NHS boss: ‘Lots’ of pharmacies will give COVID jab when supply allows
A greater number of community pharmacies will give COVID-19 jabs to people in the second highest priority group to get vaccinated when supply increases, NHSE&I CEO has said.
The government aims to vaccinate all at-risk patients in the first four cohorts indicated by the Joint Committee on Vaccination and Immunisation (JCVI) by February 15, a target that NHS England and NHS Improvement (NHSE&I) CEO Simon Stevens told the Health and Social Care Committee yesterday (January 26) the NHS is on track to meet.
Asked whether having to give a second dose to patients in this cohort will delay the rollout of the vaccination programme to people in the next JCVI priority group, Mr Stevens said that “first and foremost”, the second doses of the vaccines must be administered.
However, he said he expects that as the programme moves towards vaccinating working age adults and supplies of the vaccines increase, “we will be able to make vaccines available in many different outlets”, such as a greater number of pharmacies and vaccination centres.
“Lots of high street pharmacies will be able to offer the vaccine, because it won’t be such an issue of having the inventory held rather than injected,” Mr Stevens added.
“Right now, supply is constrained, and we’ve got over 1,000 GP-led primary care networks who are vaccinating, we’ve got over 250 hospital sites that are vaccinating, we’ve got pharmacy services coming online and we’ve got 49 larger vaccination centres.
“We will want to give people choice and combine accessibility with scale as supply increases,” he said.
Supply an issue
Mr Stevens confirmed that “there is a supply shortage” and while the UK needs to source the Pfizer/BioNTech vaccines from Europe, “having strong UK manufacturing capability is an important part of our future resilience”.

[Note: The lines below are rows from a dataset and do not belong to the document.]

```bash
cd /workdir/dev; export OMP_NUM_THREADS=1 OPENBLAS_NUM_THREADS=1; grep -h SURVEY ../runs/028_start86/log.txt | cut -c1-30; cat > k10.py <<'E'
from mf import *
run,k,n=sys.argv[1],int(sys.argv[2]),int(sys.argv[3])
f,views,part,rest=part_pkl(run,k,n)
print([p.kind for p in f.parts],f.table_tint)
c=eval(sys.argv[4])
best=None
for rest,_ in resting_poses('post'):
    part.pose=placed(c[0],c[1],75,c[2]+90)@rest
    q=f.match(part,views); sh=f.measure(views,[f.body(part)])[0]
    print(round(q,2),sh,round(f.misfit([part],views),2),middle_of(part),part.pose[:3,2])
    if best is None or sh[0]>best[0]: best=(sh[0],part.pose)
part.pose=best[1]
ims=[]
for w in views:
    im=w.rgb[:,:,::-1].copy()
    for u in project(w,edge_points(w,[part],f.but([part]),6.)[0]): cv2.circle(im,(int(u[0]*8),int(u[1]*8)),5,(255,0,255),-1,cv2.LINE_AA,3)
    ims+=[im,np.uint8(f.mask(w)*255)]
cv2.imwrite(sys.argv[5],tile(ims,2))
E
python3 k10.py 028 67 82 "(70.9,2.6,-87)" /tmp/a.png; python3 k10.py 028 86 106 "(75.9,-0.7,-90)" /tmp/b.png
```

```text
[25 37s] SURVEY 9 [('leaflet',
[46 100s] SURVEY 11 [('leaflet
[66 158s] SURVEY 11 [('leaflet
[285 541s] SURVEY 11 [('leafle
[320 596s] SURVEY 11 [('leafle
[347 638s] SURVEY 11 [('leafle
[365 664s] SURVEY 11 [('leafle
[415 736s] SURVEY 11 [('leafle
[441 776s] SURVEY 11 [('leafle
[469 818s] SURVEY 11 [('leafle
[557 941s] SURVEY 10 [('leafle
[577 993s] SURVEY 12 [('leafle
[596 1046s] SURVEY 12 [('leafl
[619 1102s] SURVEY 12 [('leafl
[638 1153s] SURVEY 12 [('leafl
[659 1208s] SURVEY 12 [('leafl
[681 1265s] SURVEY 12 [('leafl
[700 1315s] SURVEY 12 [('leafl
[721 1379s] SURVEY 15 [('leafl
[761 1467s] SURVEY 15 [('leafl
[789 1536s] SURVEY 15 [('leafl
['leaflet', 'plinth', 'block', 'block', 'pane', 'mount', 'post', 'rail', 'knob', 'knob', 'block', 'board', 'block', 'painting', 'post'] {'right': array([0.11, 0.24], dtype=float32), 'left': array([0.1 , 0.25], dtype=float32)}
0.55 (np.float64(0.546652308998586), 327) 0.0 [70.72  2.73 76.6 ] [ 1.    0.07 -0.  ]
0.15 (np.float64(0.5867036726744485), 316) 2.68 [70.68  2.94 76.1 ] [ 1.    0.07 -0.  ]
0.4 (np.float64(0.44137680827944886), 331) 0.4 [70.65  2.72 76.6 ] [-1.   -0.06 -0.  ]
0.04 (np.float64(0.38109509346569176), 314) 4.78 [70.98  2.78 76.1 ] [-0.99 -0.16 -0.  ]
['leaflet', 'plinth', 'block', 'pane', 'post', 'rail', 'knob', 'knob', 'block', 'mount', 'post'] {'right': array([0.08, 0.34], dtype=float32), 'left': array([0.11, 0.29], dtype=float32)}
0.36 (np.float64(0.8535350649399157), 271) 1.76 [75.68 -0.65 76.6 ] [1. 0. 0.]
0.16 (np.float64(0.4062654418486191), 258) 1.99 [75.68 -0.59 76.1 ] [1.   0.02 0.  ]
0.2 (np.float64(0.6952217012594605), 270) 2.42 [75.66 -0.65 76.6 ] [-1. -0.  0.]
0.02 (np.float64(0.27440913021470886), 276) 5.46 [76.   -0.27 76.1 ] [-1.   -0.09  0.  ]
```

A total of 71 pharmacy-led sites have so far been approved by NHSE&I, with more than 200 pharmacies expected to join the national vaccination efforts by the end of January.
Earlier this month (January 11), health secretary Matt Hancock said pharmacies will play a bigger role in the government’s vaccination campaign when the need comes to “persuade people…who are less certain that they want the vaccine to get the vaccine” and simplify access to it for those who “find it difficult to travel”.